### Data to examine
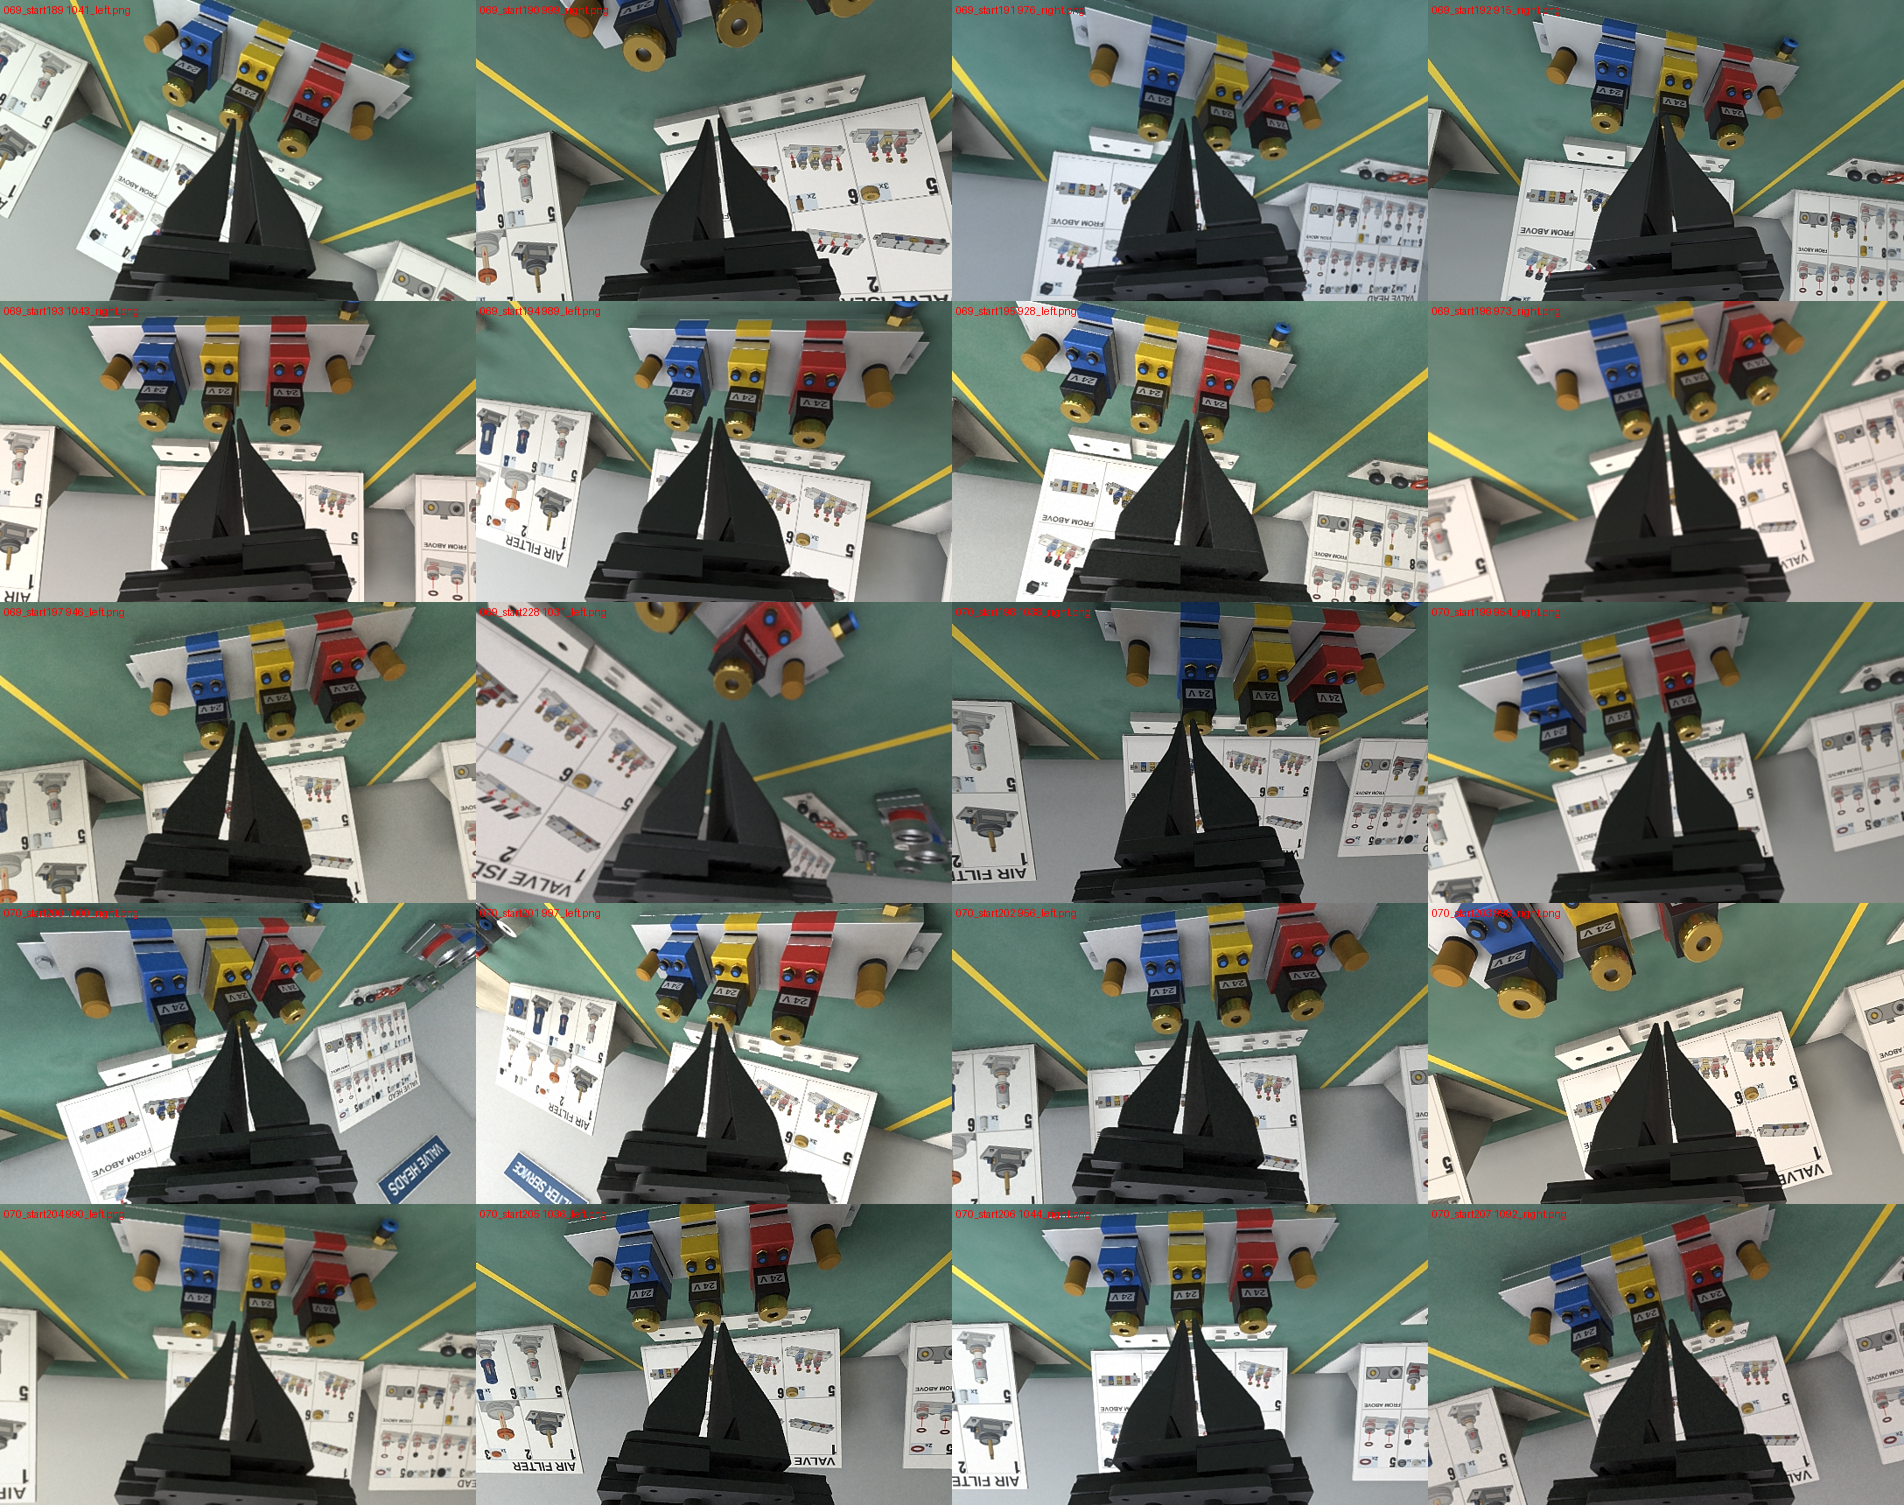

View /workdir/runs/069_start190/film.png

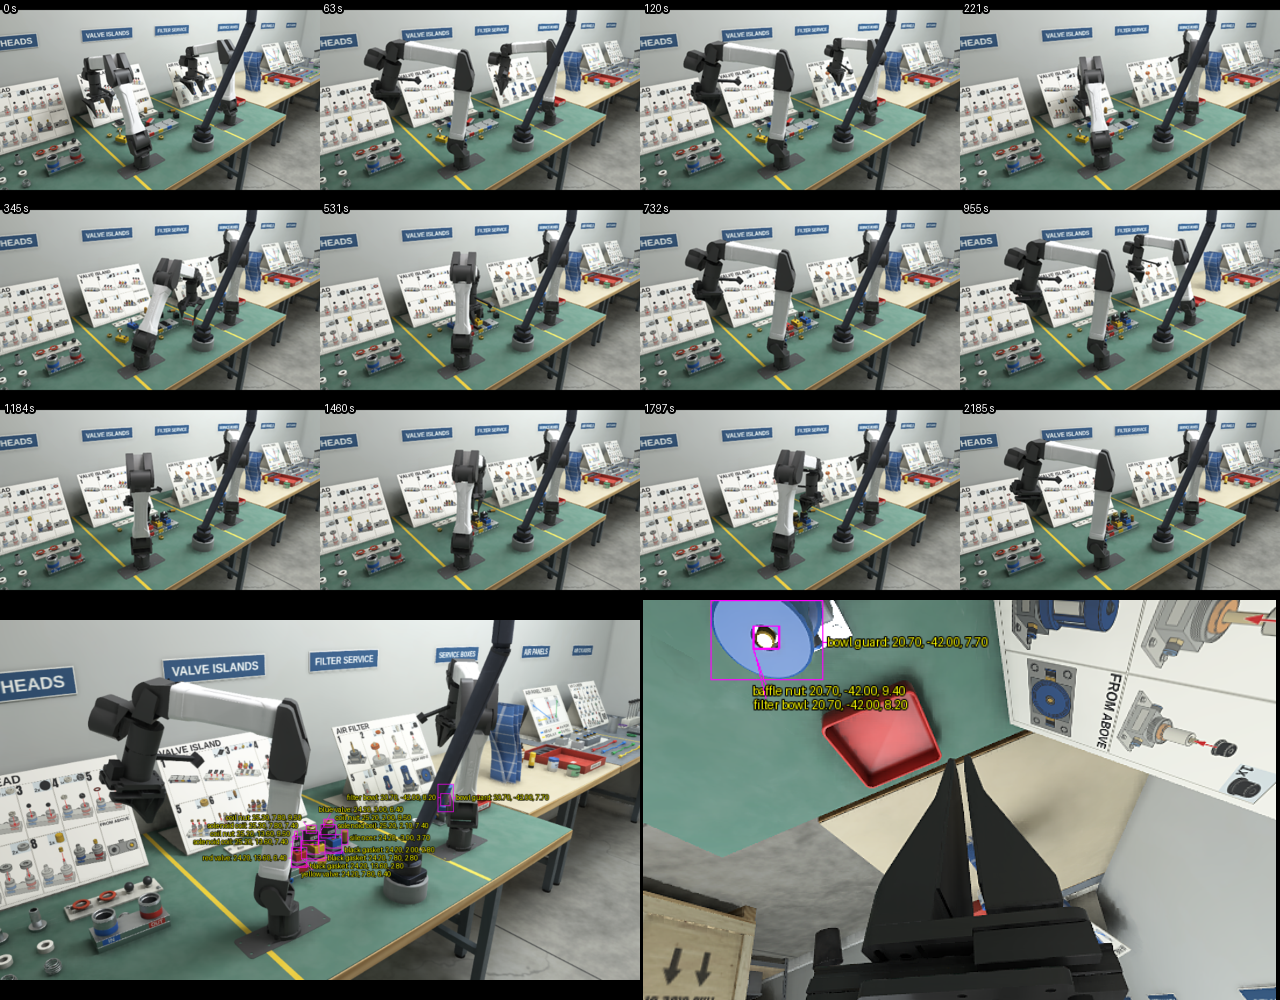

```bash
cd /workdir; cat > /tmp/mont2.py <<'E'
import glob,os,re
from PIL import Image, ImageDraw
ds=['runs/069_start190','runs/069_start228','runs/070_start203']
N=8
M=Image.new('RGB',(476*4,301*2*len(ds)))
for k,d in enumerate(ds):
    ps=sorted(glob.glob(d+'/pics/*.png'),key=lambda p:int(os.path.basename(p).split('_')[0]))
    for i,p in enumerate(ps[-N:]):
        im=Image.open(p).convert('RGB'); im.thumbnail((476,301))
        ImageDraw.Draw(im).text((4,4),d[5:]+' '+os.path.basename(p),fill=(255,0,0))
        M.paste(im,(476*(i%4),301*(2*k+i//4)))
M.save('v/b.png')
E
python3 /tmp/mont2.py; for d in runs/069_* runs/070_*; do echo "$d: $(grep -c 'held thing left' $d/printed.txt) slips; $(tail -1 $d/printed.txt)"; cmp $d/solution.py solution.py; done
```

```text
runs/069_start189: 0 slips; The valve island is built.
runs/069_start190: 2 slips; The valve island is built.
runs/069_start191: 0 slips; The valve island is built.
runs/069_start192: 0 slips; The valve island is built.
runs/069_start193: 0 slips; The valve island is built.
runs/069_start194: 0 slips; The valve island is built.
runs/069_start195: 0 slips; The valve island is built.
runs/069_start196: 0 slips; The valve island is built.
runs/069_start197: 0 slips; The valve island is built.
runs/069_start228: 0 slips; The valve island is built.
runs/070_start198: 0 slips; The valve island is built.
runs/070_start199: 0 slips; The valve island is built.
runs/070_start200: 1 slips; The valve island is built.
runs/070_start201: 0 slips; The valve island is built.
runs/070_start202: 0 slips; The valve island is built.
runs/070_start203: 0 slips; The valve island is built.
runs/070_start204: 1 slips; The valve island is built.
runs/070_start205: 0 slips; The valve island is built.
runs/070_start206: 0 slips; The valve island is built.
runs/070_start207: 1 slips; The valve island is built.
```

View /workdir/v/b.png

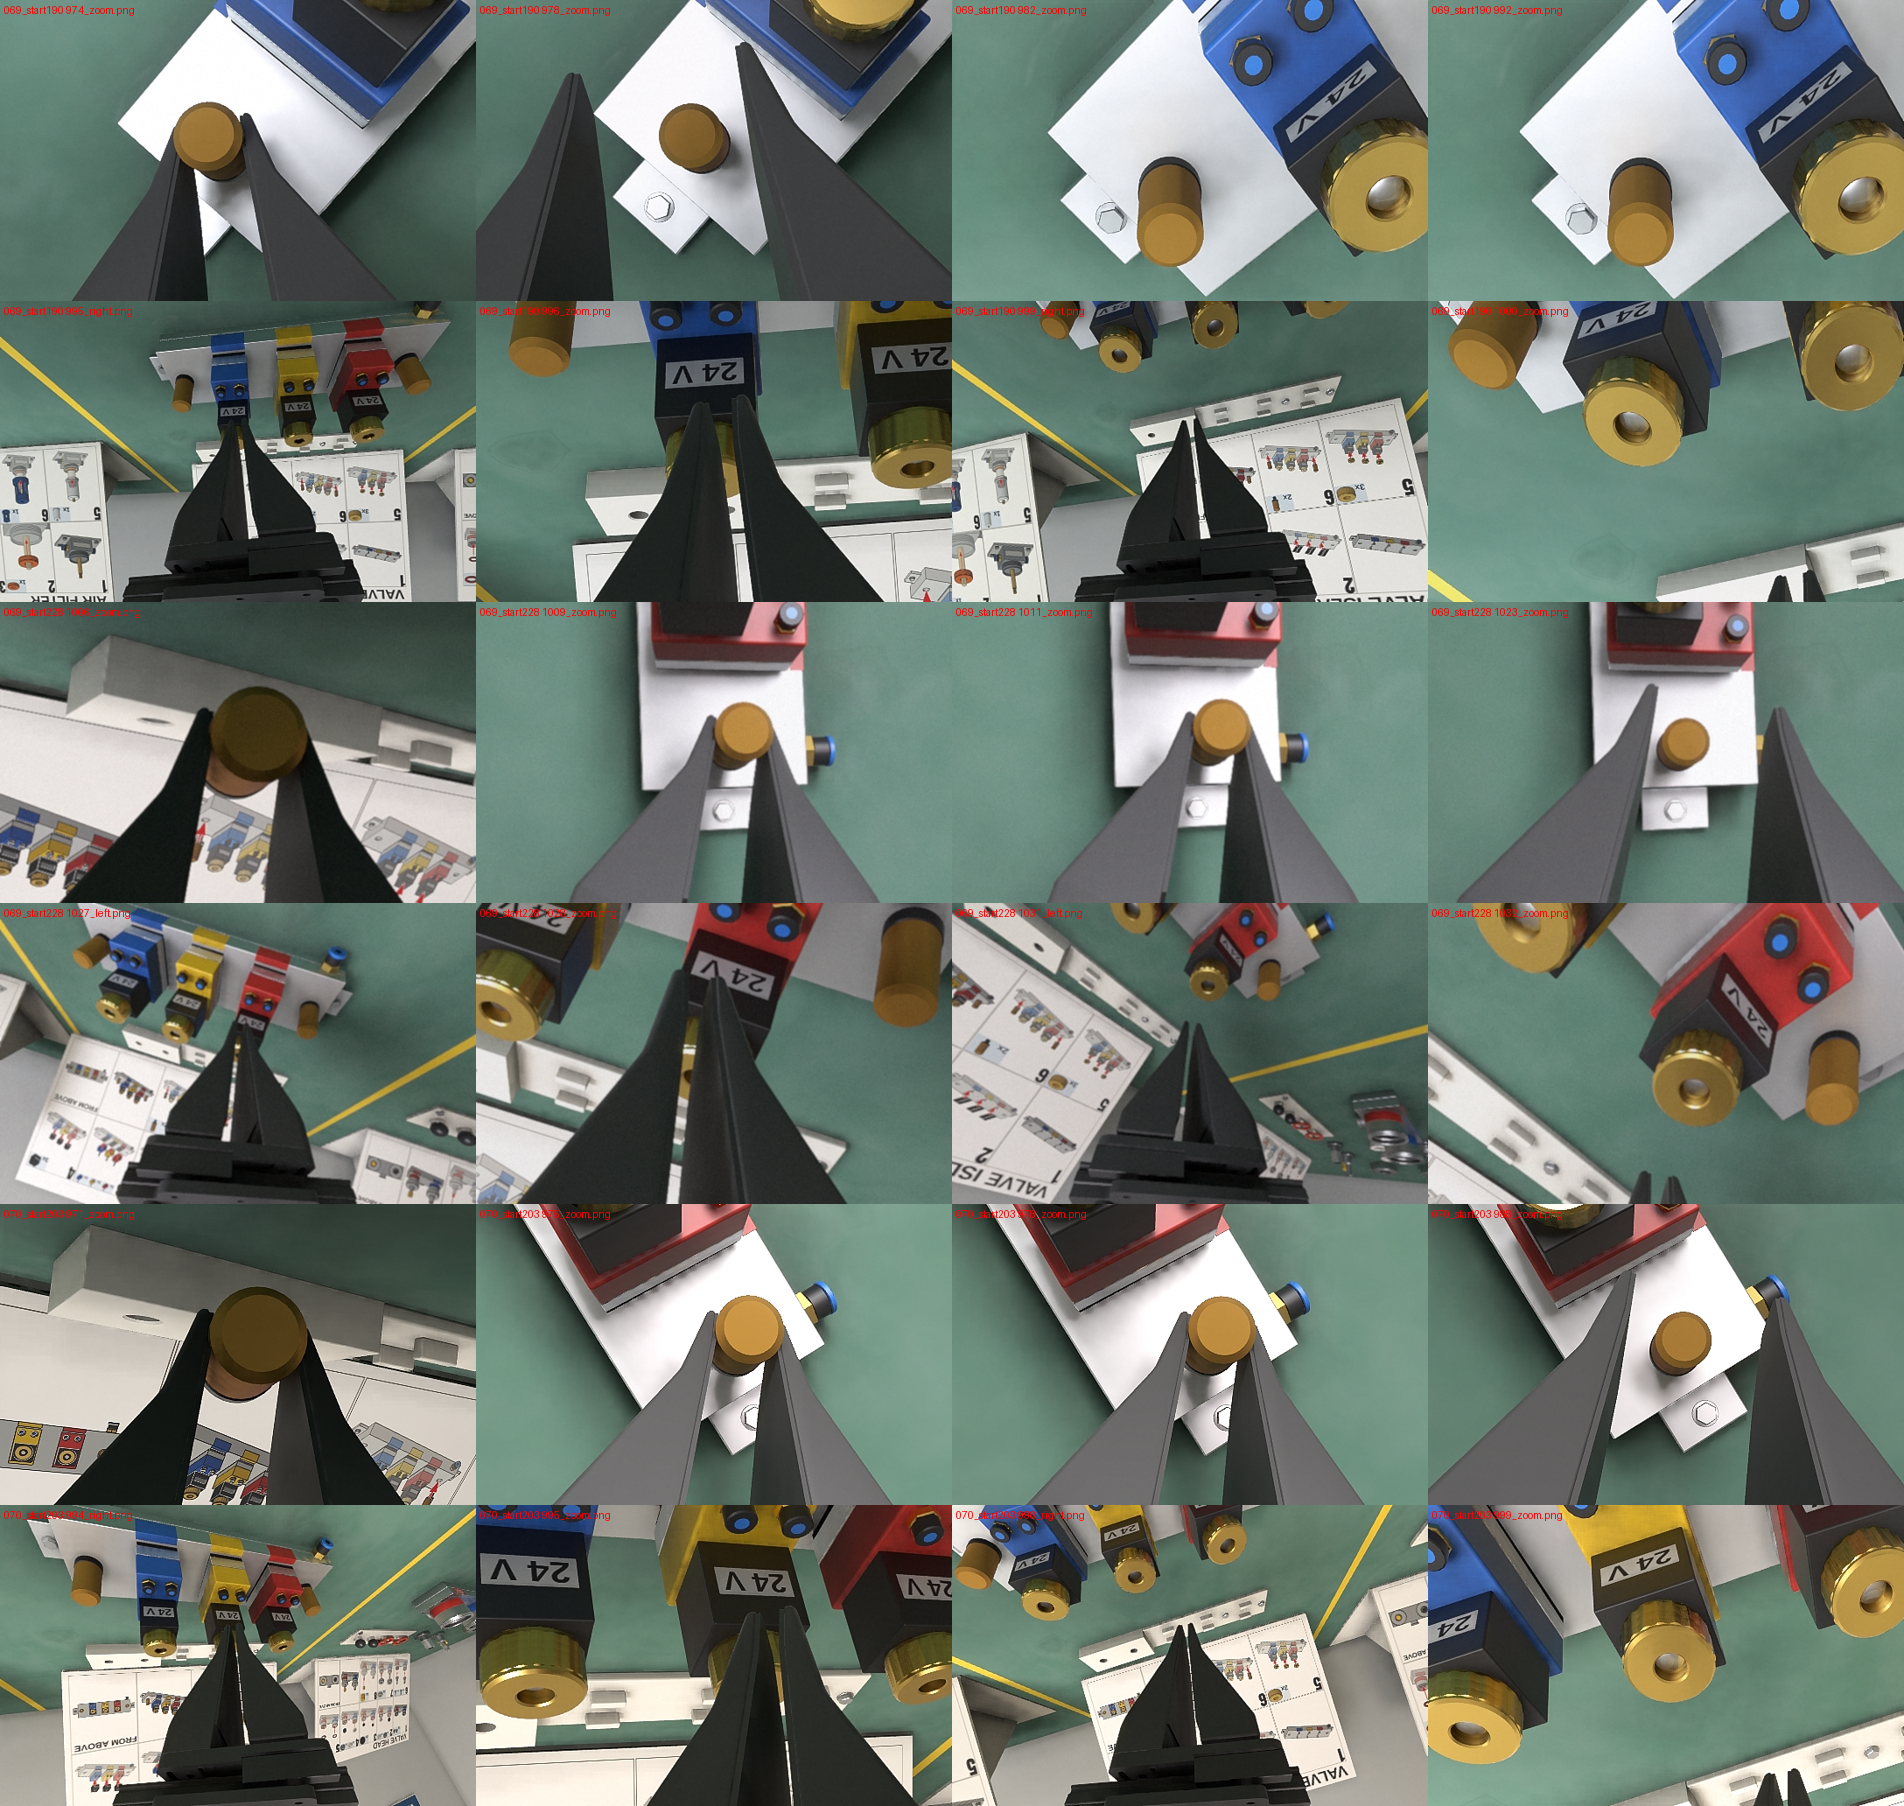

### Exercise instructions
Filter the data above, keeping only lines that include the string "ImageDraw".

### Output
from PIL import Image, ImageDraw
        ImageDraw.Draw(im).text((4,4),d[5:]+' '+os.path.basename(p),fill=(255,0,0))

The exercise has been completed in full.